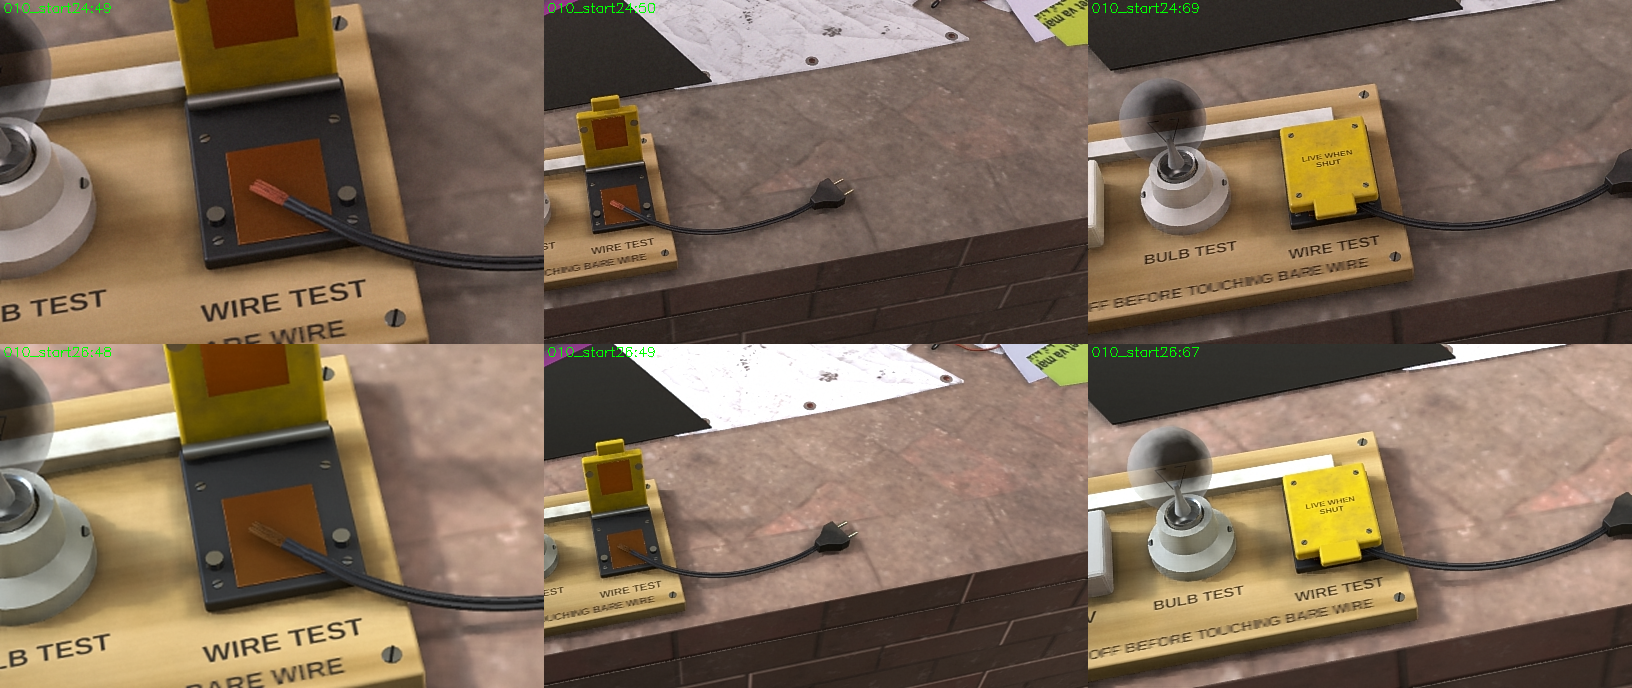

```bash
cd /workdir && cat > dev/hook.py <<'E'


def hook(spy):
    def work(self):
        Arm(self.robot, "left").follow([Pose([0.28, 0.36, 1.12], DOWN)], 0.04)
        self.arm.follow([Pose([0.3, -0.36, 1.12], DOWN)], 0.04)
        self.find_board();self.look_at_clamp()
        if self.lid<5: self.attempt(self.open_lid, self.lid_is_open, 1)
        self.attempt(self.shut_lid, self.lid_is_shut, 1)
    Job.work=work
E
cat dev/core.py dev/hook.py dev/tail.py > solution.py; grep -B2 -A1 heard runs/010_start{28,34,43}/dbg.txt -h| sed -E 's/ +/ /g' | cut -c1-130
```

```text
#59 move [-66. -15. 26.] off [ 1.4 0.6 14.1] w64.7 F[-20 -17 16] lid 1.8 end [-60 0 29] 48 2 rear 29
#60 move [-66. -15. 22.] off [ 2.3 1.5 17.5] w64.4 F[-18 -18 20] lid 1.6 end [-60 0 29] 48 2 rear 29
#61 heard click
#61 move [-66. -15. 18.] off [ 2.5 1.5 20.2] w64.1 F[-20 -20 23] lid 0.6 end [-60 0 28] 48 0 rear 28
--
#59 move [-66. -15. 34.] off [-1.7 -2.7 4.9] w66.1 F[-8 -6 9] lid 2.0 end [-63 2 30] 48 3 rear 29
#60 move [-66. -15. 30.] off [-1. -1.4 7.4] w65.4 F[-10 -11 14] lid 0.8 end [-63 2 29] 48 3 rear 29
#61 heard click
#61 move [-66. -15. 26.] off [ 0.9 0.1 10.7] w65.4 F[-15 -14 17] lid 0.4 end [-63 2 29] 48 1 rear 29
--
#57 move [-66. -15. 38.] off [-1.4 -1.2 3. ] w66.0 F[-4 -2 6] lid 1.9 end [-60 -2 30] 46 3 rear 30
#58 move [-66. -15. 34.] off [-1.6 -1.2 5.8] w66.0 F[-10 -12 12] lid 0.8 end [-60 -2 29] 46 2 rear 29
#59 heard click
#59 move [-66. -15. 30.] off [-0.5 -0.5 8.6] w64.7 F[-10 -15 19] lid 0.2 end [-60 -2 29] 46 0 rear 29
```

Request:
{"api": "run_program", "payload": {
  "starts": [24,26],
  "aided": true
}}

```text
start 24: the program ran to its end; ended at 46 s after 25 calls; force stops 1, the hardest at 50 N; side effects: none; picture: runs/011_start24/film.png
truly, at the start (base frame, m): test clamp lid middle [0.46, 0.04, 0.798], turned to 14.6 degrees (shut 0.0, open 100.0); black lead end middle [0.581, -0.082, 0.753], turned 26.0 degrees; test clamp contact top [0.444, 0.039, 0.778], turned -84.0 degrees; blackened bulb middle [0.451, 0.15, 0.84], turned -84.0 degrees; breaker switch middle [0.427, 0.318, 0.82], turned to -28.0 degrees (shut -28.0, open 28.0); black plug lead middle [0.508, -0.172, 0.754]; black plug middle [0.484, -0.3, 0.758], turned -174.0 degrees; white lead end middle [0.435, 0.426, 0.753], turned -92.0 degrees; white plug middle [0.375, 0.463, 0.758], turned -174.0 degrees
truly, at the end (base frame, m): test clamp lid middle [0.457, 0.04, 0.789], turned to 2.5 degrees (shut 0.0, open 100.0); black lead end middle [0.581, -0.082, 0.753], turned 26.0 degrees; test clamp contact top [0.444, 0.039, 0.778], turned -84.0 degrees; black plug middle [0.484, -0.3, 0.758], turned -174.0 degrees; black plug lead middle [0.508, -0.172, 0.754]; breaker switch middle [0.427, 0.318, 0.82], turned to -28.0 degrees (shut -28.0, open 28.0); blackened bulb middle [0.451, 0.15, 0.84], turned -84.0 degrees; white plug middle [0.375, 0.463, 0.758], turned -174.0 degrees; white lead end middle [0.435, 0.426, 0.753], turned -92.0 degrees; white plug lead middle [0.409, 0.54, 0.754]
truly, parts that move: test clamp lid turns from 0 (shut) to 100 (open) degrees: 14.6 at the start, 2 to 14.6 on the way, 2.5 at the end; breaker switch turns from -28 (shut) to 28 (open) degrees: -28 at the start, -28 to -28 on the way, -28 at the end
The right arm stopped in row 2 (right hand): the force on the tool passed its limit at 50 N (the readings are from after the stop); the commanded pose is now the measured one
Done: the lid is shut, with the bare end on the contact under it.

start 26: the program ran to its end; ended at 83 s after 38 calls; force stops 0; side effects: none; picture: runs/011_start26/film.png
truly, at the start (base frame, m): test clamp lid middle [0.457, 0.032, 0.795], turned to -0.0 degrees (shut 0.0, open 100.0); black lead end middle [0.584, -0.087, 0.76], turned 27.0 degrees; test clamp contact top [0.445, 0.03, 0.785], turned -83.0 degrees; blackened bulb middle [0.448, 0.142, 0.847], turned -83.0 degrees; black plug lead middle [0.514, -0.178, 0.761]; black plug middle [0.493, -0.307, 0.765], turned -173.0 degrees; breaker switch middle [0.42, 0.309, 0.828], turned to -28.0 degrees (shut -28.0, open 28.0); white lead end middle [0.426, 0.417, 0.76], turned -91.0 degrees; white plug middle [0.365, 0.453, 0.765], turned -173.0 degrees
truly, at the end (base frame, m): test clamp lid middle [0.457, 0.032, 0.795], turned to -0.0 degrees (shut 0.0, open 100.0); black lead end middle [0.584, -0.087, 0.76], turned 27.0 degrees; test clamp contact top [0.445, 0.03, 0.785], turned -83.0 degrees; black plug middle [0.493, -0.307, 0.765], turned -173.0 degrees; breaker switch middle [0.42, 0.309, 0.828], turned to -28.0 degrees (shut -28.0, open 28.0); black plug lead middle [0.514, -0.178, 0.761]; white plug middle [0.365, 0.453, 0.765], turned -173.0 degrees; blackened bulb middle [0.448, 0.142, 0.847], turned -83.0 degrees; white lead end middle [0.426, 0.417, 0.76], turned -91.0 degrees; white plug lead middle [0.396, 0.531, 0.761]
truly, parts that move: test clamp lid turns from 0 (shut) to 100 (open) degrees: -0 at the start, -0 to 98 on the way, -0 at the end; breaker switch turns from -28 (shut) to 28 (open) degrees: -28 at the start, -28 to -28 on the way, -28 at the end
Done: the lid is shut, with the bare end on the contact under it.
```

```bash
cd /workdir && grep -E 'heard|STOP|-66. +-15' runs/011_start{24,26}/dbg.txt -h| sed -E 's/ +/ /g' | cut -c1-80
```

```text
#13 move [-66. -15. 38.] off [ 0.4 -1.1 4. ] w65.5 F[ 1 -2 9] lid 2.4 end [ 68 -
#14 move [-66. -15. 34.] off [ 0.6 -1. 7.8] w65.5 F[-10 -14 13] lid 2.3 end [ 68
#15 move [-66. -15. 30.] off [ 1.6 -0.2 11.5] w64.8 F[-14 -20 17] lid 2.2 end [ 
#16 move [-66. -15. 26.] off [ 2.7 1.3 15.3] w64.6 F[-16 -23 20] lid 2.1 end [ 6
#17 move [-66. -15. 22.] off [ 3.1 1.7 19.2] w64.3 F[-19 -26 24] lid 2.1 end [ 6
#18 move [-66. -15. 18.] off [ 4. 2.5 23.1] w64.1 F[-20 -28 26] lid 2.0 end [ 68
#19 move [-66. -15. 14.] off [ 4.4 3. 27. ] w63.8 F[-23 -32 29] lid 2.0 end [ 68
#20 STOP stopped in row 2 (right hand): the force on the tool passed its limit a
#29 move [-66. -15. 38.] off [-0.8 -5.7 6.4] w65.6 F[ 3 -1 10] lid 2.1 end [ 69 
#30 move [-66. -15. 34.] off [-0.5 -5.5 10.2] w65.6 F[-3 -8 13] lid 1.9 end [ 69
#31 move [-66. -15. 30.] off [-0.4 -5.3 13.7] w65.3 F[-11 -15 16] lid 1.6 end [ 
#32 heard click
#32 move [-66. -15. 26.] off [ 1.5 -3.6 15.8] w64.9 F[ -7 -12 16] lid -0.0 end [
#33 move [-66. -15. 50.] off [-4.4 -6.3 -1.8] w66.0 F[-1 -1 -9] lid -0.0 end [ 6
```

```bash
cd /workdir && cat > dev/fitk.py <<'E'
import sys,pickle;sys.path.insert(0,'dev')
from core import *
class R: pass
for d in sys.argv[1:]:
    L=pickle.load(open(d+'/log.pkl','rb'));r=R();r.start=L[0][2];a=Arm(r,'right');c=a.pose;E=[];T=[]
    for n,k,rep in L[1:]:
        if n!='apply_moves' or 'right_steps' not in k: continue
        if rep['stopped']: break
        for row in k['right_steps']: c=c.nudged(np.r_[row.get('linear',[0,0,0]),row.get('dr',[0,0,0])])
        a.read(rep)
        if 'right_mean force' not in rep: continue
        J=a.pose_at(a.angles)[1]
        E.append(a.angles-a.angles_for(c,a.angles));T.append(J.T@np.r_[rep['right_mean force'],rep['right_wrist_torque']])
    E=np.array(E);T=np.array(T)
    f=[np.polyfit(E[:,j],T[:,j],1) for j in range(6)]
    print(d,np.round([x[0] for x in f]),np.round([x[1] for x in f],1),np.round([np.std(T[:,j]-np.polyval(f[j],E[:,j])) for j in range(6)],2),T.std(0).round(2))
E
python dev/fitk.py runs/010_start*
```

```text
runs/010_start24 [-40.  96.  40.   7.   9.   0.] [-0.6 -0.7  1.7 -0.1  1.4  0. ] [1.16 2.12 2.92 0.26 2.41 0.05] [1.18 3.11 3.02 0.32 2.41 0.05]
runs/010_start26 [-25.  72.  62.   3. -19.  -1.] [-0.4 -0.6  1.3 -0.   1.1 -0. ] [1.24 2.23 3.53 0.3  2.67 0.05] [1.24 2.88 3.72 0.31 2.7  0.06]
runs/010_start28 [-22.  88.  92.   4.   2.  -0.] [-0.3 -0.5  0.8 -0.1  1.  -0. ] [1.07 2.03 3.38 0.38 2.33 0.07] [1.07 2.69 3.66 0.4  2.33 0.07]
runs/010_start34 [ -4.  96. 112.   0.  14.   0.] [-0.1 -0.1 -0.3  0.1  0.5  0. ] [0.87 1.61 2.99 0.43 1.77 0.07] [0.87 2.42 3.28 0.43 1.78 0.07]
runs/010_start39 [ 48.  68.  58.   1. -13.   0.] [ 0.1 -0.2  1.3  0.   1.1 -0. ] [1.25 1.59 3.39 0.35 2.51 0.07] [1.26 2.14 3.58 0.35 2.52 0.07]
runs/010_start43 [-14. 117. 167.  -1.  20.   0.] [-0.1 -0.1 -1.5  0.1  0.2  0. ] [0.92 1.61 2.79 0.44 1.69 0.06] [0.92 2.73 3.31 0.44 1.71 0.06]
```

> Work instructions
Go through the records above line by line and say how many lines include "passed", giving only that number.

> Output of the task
2